L'analyse des résultats de fin d'année a conduit l'ensemble des partenaires sociaux à
demander un audit sur la gestion par Isica de ce régime de prévoyance. Principaux
constats : une absence de maîtrise des adhérents du Snarr, une carence dans la façon de
gérer, et des frais de gestion trop importants. Après réflexion, les partenaires
sociaux ont décidé - plutôt que de dénoncer les relations avec Isica - de continuer
mais d'être plus exigeants quant à la qualité qu'ils en attendent. Ce qui s'est traduit
dans un premier temps par un appel de cotisation ramené à 75 % ainsi que la création
d'une réserve de stabilité et une diminution des frais de gestion.

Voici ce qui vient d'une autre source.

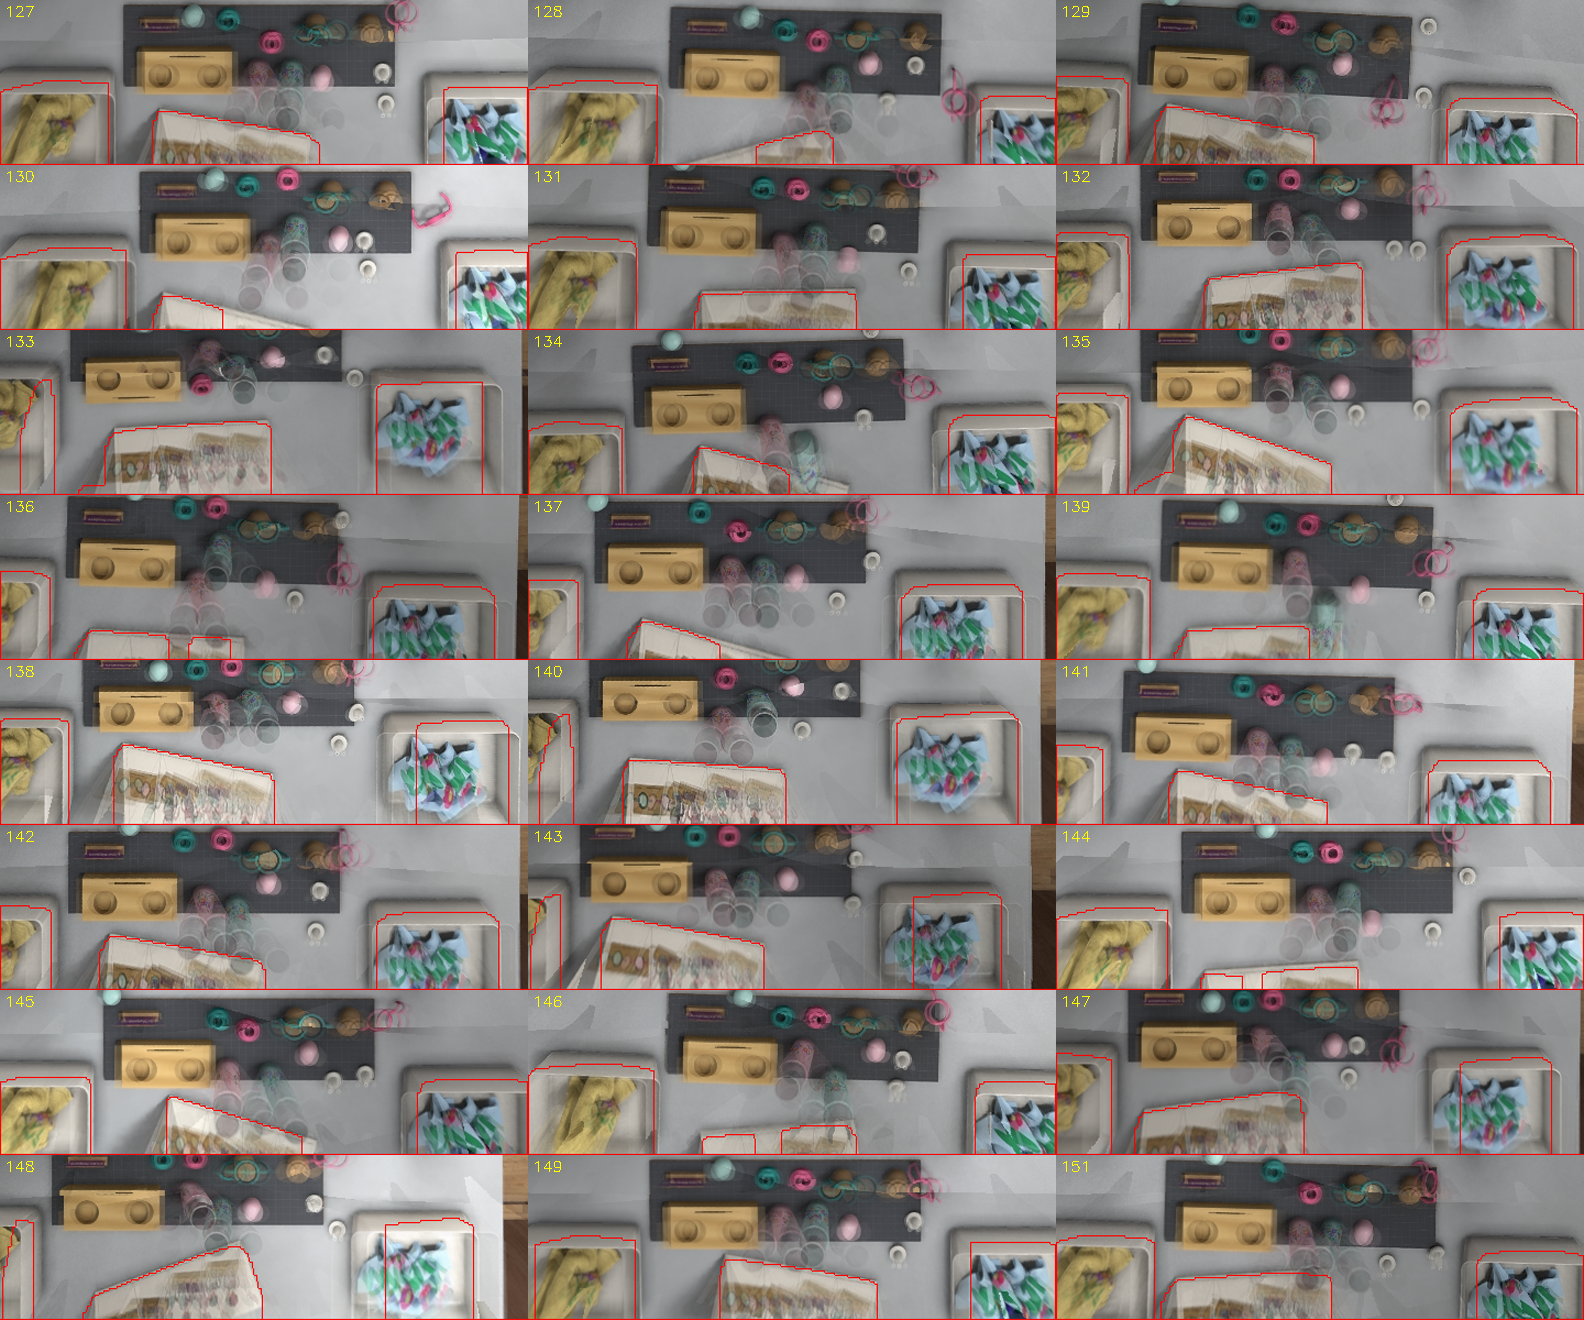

Quant au fonds d'action social géré également par
Isica, il a aussi été demandé un audit. Ce fonds a été créé dans le but de venir en
aide aux salariés qui se trouvent en grande difficulté sociale. Si le montant des fonds
reste stable, par contre, le nombre des dossiers est en constante augmentation. Ce qui va
entraîner une réflexion sur l'évolution de ces fonds avec les partenaires sociaux, en
gardant comme objectif que ces fonds gardent leur caractère social.
Santé
au travail
L'accord interprofessionnel sur la
santé au travail et la prévention des risques professionnels du 13 septembre 2000 impose
aux branches d'activité d'ouvrir un dialogue sur les thèmes relatifs à l'analyse des
risques. Un décret du 5 novembre 2001 impose aux entreprises de mettre en place un
document unique d'évaluation des risques pour la santé et la sécurité des
travailleurs. Les entreprises ont l'obligation de mettre à jour ce document une fois par
an, et ce, depuis le 8 novembre 2002.
Bruno Bazelle, membre de la commission Ressources
humaines, insiste sur le fait que la cotisation accident du travail est la seule sur
laquelle les entreprises peuvent agir en contribuant à diminuer les arrêts dus aux
accidents du travail, et par conséquent, diminuer les taux de cotisation. Le taux de
cette cotisation est de 2,10 % pour la restauration rapide, et pour la livraison à
domicile, de 2,20 ou 2,90 % de la masse salariale brute.
Afin d'aider les entreprises de la restauration rapide, constituées de 3 branches
d'activité (hamburgers, sandwiches et livraison à domicile), à mettre en place ce
document unique, un guide de prévention des risques professionnels spécifique a été
élaboré entre des représentants du Snarr, de l'INRS (Institut national de recherche et
de sécurité) et de la Cramif (Caisse régionale d'assurance maladie d'Île-de-France).
Tous les participants à cette assemblée se sont vu remettre un exemplaire.